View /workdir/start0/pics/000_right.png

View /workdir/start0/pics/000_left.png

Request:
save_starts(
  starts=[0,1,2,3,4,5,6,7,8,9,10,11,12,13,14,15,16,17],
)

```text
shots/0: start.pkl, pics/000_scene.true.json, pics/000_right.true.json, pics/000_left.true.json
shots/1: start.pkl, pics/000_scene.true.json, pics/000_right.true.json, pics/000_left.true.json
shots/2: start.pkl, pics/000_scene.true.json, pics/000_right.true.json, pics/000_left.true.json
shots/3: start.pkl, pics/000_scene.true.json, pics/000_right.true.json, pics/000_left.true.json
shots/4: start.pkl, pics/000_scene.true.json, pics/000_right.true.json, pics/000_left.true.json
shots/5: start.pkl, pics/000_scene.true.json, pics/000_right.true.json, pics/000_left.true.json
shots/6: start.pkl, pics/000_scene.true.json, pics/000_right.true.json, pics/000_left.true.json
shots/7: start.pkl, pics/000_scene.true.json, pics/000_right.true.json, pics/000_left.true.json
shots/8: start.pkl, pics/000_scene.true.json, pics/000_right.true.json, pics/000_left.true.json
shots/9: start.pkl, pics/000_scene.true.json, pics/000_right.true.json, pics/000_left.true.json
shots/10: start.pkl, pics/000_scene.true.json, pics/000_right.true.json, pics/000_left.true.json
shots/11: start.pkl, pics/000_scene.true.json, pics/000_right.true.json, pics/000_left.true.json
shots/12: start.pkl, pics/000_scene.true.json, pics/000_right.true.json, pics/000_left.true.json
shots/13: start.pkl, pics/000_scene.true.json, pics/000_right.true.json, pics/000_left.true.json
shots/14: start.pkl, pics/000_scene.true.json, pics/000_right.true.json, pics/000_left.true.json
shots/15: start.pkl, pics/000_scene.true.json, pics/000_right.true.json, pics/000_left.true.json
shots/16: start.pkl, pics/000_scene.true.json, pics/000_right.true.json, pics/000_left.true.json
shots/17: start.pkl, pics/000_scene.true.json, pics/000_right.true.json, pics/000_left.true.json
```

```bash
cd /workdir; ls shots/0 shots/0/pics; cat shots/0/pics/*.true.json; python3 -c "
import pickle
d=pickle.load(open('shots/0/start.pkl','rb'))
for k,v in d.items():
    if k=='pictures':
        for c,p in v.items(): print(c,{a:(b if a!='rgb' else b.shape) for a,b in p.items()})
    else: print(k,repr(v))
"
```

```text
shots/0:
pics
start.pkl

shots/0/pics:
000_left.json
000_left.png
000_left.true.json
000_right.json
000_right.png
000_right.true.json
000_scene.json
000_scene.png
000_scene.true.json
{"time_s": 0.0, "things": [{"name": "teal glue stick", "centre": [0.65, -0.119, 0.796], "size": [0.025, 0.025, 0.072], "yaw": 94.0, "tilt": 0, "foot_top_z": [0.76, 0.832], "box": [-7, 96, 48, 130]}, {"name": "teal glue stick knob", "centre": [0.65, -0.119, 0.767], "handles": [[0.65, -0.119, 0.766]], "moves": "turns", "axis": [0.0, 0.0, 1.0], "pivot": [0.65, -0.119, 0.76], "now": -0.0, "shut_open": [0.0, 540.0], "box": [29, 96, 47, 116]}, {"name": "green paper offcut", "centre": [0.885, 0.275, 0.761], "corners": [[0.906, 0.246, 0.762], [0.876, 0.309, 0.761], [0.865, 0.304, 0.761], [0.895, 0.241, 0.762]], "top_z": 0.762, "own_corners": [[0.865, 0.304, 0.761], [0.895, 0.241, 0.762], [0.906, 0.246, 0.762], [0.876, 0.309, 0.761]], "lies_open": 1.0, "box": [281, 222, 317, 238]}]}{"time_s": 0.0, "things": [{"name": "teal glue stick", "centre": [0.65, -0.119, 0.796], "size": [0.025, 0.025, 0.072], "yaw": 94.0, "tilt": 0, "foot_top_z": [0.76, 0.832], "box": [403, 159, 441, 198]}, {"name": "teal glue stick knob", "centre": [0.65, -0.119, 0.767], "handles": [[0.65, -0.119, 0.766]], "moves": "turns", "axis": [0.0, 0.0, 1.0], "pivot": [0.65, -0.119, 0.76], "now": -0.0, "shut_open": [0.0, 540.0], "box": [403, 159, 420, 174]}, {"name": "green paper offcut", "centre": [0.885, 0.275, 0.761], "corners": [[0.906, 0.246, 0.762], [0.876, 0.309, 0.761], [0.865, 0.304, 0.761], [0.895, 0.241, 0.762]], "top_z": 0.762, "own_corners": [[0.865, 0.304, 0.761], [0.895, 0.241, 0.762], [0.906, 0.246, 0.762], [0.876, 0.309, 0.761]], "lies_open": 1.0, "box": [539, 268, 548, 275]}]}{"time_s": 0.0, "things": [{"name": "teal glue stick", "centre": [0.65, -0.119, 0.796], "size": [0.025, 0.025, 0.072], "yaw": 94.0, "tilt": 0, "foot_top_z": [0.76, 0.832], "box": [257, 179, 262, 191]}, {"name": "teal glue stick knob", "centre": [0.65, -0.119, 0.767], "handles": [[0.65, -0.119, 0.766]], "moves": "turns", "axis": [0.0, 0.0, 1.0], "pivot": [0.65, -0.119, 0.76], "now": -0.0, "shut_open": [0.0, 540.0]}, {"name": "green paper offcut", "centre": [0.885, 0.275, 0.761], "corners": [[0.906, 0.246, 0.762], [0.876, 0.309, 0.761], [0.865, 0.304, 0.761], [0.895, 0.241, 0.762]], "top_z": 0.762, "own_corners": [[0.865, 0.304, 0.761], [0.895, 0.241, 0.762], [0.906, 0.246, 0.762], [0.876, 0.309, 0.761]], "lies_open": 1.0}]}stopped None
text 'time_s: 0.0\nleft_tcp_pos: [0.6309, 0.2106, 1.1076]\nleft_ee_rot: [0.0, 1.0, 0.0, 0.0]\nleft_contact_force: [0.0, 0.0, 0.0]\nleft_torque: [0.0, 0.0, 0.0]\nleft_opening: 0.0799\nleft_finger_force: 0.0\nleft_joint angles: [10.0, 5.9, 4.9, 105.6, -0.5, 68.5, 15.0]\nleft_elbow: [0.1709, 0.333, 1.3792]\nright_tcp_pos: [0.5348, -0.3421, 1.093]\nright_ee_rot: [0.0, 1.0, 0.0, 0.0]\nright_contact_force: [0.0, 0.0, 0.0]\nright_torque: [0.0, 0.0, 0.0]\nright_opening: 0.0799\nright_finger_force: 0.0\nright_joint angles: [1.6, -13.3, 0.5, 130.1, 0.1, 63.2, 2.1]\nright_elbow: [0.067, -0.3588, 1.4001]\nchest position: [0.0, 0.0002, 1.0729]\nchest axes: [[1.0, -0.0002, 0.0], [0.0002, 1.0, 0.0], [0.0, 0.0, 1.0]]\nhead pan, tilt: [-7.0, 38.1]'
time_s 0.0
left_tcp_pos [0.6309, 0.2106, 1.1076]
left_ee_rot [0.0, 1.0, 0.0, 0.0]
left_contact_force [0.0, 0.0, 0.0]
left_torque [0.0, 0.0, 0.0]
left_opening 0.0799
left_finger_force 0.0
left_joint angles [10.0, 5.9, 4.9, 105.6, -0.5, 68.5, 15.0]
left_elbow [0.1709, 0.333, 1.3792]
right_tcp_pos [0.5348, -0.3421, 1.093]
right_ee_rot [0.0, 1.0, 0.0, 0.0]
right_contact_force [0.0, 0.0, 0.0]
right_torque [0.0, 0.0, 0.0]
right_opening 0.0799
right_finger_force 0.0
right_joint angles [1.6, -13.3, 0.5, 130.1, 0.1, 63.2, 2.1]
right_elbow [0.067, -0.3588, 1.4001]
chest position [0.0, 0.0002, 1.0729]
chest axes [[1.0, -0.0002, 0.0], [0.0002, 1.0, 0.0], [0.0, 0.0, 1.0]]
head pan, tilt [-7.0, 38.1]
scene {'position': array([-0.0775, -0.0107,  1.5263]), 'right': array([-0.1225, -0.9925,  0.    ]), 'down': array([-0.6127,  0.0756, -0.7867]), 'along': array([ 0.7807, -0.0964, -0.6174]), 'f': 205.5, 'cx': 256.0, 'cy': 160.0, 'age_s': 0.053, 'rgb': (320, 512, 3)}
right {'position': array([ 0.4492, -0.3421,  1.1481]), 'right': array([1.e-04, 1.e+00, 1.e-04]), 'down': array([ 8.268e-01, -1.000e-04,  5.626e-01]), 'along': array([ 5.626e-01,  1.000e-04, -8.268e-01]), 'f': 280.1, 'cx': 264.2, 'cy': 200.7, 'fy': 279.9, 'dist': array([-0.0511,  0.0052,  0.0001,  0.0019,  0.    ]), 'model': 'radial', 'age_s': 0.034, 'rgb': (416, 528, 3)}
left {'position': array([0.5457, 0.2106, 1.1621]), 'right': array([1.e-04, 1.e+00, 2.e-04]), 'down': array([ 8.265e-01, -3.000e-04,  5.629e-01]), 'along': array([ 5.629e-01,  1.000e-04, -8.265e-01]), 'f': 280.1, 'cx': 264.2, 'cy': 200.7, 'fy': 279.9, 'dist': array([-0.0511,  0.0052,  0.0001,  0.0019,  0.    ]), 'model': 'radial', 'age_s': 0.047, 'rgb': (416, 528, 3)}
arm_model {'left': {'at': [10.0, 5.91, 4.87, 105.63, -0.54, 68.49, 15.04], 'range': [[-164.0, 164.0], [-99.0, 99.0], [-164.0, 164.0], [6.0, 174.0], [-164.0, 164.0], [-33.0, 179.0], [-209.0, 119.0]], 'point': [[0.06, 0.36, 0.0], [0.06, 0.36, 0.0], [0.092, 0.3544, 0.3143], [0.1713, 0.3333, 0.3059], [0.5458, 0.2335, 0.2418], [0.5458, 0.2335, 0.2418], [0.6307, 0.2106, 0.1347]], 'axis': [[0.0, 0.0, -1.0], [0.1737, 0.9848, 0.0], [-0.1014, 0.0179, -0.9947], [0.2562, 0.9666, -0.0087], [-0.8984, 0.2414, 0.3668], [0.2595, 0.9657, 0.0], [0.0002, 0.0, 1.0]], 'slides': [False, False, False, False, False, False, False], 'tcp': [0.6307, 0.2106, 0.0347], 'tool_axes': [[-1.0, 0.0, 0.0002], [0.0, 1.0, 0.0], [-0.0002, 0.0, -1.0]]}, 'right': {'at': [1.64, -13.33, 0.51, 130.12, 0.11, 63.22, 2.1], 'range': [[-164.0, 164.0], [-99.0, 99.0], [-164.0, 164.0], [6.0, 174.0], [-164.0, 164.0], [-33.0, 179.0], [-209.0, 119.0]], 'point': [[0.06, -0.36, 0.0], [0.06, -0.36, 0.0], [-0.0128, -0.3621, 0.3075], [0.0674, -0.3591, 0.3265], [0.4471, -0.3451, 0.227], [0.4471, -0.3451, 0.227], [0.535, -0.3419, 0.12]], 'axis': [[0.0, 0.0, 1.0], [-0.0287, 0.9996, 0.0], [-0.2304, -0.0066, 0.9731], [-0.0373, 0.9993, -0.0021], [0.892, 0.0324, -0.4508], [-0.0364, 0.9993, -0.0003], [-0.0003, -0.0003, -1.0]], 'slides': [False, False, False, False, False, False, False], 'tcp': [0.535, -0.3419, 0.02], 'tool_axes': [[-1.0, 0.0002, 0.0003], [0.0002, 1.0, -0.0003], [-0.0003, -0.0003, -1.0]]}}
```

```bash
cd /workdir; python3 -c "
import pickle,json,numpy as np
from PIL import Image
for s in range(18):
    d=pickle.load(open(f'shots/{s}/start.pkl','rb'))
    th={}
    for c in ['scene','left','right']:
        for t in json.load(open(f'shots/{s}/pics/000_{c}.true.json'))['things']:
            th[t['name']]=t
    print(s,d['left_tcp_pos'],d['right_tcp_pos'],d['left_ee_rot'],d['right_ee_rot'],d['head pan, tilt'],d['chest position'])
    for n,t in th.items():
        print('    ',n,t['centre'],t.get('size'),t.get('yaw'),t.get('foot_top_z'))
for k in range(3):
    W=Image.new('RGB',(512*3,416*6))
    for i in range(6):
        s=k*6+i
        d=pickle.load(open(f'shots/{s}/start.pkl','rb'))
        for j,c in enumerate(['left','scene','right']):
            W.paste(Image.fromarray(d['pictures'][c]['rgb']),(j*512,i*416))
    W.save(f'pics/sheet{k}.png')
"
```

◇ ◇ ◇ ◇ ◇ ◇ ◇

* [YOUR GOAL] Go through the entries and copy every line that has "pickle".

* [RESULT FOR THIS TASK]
import pickle
d=pickle.load(open('shots/0/start.pkl','rb'))
import pickle,json,numpy as np
    d=pickle.load(open(f'shots/{s}/start.pkl','rb'))
        d=pickle.load(open(f'shots/{s}/start.pkl','rb'))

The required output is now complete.